Le souvenir de cette violence qui a duré 100 jours et entraîné le meurtre de plus d’un million de personnes, principalement des Tutsis, mais aussi des Hutus et d’autres opposants au génocide, reste vivant dans les témoignages des survivants.

Le siège des Nations Unies à New York commémore chaque année, le 7 avril, la Journée internationale de réflexion sur le génocide contre les Tutsis au Rwanda, en réunissant des survivants, des responsables et la société civile pour se souvenir de ceux qui ont perdu la vie et rendre hommage à ceux qui ont survécu.

« Aujourd’hui, nous pleurons les victimes et rendons hommage à leur dignité bafouée. Nous rendons hommage aux survivants, dont la résilience témoigne de la force de l’esprit humain », a déclaré le Secrétaire général de l’ONU dans un message lu en son nom lors de la cérémonie de commémoration.

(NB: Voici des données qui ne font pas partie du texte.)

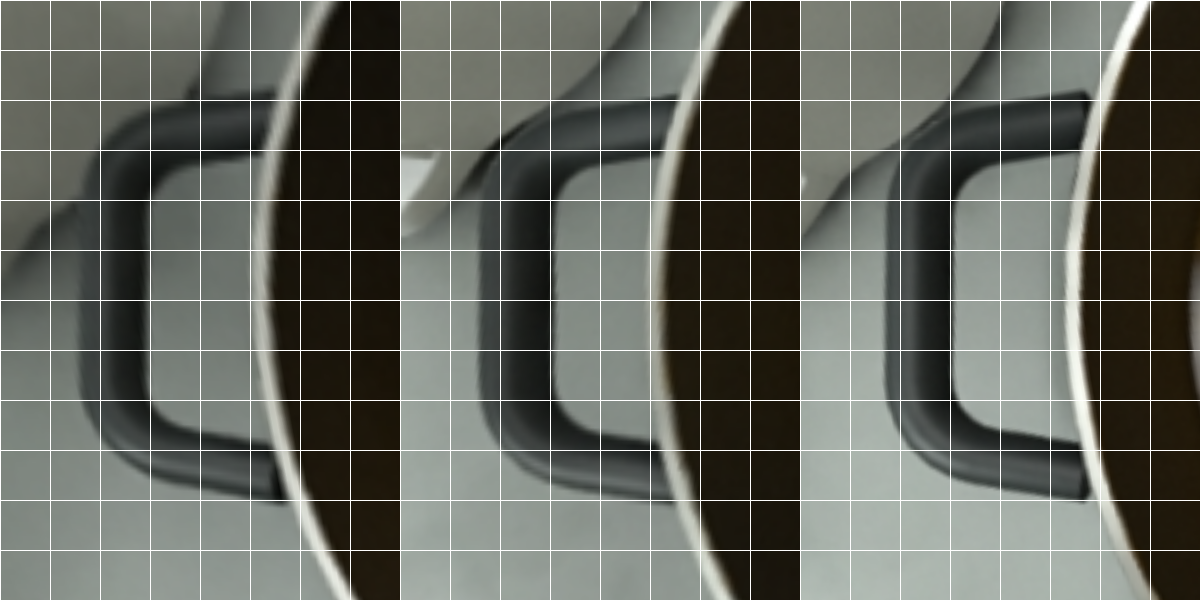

Il a ajouté : « Nous devons faire plus que simplement nous souvenir des morts. Nous devons protéger les vivants — en défendant la vérité et en rejetant les discours qui donnent l’impression que la violence est acceptable. Nous devons rester fermes dans nos valeurs communes, respecter nos engagements et renforcer les institutions susceptibles de contribuer à prévenir les catastrophes. 

Cela, a-t-il précisé, « implique de respecter la Charte des Nations Unies et le droit international, sans exception ».

Ci-dessous, deux survivants nous racontent ce qu’ils ont enduré et comment ils ont choisi de se reconstruire et de militer en mémoire de ceux qui ont disparu.

Marcel Mutsindashyaka

Marcel Mutsindashyaka : le parcours d’un survivant vers un nouveau départ

Marcel n’avait que cinq ans lorsqu’il a survécu au génocide de 1994 contre les Tutsis au Rwanda, qui lui a coûté sa famille. 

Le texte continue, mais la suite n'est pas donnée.